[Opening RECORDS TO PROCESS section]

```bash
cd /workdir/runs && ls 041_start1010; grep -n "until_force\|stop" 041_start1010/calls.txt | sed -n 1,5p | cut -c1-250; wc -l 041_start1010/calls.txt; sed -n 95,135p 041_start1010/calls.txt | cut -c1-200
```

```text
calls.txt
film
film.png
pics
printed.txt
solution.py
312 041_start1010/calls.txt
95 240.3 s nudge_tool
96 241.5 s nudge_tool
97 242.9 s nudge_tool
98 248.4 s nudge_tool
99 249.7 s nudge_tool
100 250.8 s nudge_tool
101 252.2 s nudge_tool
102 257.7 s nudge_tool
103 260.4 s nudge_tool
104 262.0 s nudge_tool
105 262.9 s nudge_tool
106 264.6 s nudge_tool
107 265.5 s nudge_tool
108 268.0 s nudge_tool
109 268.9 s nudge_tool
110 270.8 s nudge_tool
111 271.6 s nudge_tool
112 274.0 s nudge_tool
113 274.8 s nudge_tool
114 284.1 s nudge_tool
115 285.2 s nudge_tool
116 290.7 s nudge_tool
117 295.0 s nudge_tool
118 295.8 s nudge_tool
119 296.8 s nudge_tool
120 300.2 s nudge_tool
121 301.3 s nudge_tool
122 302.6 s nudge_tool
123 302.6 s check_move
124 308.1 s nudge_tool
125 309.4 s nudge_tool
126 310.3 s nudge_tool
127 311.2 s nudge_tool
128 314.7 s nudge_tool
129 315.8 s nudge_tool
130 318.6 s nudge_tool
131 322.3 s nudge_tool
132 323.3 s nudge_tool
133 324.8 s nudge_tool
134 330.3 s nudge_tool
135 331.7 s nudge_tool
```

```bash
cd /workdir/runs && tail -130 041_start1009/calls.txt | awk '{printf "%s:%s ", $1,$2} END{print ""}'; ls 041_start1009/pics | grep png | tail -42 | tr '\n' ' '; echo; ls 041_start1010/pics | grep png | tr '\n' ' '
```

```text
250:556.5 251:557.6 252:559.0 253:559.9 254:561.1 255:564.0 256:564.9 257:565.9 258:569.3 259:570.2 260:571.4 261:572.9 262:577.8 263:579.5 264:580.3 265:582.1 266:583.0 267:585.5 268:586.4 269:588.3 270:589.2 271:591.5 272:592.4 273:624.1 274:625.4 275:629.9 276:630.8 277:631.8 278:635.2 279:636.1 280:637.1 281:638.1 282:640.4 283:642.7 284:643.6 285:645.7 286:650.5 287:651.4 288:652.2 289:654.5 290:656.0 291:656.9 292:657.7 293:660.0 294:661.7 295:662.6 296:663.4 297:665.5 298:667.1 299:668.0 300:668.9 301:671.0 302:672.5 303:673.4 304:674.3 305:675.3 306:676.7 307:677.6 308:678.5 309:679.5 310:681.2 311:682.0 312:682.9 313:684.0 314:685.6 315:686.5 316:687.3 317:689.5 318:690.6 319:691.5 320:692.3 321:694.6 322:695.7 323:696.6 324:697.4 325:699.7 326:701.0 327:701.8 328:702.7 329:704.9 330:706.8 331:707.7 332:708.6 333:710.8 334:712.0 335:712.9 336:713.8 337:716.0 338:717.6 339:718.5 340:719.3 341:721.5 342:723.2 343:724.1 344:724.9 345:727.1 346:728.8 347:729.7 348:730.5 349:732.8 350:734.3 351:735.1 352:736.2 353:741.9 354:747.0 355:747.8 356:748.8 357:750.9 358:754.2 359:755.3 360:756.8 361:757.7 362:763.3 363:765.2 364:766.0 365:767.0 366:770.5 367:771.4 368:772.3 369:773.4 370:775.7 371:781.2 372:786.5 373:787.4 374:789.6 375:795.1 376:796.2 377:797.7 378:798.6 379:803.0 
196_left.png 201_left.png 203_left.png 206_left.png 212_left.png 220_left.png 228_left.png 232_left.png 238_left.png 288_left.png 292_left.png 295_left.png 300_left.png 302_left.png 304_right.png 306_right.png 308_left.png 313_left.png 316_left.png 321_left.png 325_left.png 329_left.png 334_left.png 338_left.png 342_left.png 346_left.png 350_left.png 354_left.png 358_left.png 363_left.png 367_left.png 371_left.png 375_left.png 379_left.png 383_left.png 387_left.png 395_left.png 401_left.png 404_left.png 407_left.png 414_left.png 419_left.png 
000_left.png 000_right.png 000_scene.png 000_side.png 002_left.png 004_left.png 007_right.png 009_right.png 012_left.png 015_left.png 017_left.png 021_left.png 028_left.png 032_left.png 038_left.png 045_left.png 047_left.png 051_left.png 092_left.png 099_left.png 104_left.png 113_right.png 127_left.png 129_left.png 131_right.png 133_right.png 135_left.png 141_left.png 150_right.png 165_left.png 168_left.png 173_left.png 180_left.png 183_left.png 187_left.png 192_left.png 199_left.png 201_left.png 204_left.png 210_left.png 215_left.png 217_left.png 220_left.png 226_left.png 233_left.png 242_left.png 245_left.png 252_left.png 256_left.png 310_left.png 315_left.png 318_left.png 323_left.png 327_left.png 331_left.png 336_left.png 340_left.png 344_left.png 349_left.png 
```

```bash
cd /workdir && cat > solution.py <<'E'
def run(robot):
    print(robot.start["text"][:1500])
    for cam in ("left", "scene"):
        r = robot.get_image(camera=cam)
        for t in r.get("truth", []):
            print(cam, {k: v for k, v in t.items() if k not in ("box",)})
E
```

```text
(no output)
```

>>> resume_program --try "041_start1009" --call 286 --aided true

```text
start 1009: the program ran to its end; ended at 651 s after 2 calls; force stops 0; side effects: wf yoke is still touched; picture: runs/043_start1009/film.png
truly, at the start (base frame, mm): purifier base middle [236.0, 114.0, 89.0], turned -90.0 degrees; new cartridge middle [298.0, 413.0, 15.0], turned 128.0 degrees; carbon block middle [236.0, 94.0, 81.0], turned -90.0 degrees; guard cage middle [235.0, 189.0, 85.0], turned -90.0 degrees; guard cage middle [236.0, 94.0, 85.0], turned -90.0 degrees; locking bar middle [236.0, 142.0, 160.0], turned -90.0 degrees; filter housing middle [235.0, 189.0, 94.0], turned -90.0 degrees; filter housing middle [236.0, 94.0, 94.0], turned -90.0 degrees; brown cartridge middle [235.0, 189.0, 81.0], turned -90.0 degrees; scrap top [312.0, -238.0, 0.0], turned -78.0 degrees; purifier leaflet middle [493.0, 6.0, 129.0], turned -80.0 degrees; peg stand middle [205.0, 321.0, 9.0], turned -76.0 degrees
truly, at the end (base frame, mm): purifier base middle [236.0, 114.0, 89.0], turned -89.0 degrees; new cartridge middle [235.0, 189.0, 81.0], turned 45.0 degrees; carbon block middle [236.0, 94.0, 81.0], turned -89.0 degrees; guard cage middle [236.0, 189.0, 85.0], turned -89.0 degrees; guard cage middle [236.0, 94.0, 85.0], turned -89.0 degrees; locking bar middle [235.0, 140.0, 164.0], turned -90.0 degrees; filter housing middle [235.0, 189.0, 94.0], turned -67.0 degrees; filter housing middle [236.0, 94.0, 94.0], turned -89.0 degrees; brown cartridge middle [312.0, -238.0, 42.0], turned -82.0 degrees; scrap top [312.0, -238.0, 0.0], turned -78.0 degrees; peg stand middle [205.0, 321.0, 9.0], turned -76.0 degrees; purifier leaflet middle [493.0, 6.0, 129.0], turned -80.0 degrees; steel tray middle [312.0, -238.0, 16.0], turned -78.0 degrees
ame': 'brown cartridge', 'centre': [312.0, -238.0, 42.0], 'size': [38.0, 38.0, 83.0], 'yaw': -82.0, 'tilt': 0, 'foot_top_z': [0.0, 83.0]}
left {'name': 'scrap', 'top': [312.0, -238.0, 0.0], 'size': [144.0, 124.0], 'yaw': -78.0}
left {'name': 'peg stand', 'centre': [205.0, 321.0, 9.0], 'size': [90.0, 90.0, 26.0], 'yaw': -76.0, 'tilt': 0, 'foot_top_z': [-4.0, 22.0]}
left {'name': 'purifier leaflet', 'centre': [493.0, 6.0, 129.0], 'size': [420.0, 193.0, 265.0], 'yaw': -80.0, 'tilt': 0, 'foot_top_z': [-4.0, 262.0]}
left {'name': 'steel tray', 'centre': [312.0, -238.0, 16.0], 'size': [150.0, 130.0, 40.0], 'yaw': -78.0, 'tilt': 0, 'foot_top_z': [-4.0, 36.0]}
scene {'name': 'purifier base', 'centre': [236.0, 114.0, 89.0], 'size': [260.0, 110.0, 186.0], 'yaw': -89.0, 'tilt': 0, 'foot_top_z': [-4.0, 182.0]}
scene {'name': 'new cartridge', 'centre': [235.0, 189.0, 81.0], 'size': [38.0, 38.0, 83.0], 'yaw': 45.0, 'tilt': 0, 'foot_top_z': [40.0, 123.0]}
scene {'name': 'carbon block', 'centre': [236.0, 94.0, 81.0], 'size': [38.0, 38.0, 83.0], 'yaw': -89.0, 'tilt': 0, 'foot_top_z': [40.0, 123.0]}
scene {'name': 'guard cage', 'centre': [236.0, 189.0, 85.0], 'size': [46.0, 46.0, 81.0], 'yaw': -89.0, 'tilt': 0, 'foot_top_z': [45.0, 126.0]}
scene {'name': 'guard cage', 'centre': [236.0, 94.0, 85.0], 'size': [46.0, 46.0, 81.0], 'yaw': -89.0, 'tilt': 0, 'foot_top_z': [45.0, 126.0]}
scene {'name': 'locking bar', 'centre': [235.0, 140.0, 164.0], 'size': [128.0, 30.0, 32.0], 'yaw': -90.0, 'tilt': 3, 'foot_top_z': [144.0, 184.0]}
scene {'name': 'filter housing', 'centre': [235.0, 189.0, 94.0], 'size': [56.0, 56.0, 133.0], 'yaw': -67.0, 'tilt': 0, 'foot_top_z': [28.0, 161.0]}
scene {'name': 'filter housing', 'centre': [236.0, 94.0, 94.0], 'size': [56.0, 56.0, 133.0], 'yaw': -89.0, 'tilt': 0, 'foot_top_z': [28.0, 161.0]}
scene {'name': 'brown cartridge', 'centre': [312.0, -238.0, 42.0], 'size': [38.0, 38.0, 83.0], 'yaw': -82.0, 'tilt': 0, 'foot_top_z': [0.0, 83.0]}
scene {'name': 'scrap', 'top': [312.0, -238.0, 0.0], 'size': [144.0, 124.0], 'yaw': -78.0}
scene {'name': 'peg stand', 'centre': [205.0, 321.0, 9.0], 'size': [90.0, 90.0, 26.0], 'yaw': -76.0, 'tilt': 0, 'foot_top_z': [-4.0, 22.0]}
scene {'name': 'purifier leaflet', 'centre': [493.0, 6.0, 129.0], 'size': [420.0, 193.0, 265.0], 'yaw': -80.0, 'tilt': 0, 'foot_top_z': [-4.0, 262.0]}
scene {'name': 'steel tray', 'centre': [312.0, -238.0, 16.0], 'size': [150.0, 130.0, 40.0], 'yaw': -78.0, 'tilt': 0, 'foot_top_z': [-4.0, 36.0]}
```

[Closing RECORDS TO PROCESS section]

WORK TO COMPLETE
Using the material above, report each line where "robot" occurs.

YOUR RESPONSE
def run(robot):
    print(robot.start["text"][:1500])
        r = robot.get_image(camera=cam)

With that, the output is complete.